Mosquito

Dengue fever is said to cause severe flulike symptoms and is claimed to be among the world’s most imperative public health problems. Approximately, 50-100 million cases are seen per year and almost 40% of the worldwide population is at risk of contracting this disease. The dengue virus is believed to be transmitted via the bite of contaminated female Aedes aegypti mosquitoes, and currently there appears to be no vaccine or treatment.

A new research from UC Irvine and British Scientists claim that a new strain of mosquitoes in which females cannot fly may perhaps aid in reducing the spread of dengue fever. UCI researchers and colleagues from Oxitec Ltd. and the University of Oxford supposedly developed the new breed. Flightless females are anticipated to die quite fast in the wild, thereby curbing the amount of mosquitoes and decreasing or even getting rid of dengue transmission. Males of the strain apparently fly but do not bite or spread the disease.

When hereditarily modified male mosquitoes mate with wild females and pass on their genes, females of the next generation are apparently flightless. Researchers are of the opinion that if released, the new breed may be able to adequately repress the native mosquito population in around six to nine months. The technique may provide a secure, capable option to destructive insecticides.

Anthony James, Distinguished Professor of microbiology & molecular genetics and molecular biology & biochemistry at UCI and an internationally recognized vector biologist, commented, “Current dengue control methods are not sufficiently effective, and new ones are urgently needed. Controlling the mosquito that transmits this virus could significantly reduce human morbidity and mortality.”

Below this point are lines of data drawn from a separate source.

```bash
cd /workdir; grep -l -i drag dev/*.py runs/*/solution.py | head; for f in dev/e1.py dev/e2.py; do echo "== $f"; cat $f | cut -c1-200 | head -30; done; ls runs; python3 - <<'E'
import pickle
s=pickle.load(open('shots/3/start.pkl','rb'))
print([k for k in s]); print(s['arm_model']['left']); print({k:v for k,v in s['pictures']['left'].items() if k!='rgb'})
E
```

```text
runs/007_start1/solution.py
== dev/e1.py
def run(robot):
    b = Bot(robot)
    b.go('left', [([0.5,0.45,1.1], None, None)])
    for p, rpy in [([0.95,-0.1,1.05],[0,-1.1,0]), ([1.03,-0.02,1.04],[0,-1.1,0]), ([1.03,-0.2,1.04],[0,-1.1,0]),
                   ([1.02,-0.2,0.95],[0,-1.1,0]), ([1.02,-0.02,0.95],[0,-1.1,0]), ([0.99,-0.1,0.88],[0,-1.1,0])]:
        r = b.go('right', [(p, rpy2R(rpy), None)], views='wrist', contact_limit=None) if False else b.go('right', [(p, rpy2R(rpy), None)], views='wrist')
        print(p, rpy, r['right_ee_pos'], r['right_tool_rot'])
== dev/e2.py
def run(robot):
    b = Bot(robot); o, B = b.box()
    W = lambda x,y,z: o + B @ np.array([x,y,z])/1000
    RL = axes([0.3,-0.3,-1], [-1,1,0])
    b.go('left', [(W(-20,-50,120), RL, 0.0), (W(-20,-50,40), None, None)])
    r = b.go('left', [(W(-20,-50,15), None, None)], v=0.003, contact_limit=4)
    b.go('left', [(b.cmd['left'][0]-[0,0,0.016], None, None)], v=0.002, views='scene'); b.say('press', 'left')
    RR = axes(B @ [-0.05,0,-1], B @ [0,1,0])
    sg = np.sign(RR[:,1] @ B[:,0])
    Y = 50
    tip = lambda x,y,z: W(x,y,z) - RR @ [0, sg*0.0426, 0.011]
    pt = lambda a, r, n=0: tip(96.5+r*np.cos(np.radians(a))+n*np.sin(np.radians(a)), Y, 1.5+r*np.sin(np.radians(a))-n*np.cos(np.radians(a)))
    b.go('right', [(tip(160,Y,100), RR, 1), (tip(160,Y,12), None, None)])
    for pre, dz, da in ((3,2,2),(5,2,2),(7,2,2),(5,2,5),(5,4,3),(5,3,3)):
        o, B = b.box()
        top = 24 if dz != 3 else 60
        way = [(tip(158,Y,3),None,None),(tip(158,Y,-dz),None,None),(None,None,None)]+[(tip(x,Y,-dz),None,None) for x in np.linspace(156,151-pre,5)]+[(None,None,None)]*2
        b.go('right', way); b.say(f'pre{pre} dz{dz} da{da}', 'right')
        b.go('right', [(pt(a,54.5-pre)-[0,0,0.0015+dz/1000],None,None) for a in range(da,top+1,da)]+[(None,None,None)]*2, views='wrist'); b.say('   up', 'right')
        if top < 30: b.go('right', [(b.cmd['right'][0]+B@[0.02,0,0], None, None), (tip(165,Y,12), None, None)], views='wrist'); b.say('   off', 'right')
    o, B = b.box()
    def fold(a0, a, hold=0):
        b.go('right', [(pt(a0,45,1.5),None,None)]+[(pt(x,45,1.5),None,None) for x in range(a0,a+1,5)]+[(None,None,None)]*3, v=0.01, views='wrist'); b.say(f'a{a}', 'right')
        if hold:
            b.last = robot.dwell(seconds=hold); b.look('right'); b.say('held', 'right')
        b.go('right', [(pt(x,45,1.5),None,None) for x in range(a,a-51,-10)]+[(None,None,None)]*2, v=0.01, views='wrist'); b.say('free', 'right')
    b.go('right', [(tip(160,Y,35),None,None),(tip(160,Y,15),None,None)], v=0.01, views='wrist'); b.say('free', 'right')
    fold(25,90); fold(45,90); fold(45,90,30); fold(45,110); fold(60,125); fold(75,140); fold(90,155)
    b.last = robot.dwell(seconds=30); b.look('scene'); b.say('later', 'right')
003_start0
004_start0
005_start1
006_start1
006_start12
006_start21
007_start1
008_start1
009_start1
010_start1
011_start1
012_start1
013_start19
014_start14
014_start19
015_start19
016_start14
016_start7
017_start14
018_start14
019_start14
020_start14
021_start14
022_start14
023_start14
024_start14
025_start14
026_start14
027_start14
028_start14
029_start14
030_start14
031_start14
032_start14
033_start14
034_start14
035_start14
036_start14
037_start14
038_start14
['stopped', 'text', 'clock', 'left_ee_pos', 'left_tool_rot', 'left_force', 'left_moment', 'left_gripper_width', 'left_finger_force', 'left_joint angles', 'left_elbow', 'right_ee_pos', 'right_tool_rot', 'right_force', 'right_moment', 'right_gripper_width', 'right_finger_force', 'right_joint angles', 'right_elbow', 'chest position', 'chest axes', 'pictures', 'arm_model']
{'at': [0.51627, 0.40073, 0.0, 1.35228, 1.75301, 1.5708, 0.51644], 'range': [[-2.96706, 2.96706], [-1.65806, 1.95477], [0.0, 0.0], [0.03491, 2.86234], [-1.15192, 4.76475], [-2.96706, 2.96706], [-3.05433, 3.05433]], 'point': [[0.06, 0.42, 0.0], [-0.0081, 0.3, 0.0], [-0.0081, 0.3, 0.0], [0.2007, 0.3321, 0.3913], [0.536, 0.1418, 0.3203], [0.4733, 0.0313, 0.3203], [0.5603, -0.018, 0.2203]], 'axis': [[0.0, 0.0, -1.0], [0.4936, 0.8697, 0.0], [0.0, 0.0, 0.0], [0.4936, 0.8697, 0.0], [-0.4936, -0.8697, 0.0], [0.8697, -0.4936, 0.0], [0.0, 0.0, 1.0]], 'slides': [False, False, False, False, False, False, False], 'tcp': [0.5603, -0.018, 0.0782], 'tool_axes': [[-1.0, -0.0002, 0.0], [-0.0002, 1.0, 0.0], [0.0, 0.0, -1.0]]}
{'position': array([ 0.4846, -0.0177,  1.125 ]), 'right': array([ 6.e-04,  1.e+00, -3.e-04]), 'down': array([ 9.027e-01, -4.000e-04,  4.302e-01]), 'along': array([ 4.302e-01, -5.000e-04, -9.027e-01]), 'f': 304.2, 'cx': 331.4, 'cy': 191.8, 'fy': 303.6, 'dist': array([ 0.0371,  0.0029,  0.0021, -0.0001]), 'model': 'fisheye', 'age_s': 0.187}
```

By means of concepts crafted by Oxitec’s Luke Alphey, the study’s senior author, scientists apparently created an inherent change in the mosquitoes that may disturb wing muscle growth in female offspring, thereby rendering them flightless. Males’ capability to fly may be unchanged, and they appear to exhibit no ill effects from having the gene.

Alphey commented, “The technology is completely species-specific, as the released males will mate only with females of the same species. It’s far more targeted and environmentally friendly than approaches dependent upon the use of chemical spray insecticides, which leave toxic residue. Another attractive feature of this method is that it’s egalitarian: All people in the treated areas are equally protected, regardless of their wealth, power or education.”

James and Alphey have supposedly commenced the development of genetically altered mosquitoes to curb the spread of vector-borne illnesses. While their present research is centered on the dengue fever vector, they observed that this technique may be modified to other mosquito species that transmit diseases like malaria and West Nile fever.

The research will appear in the Proceedings of the National Academy of Sciences.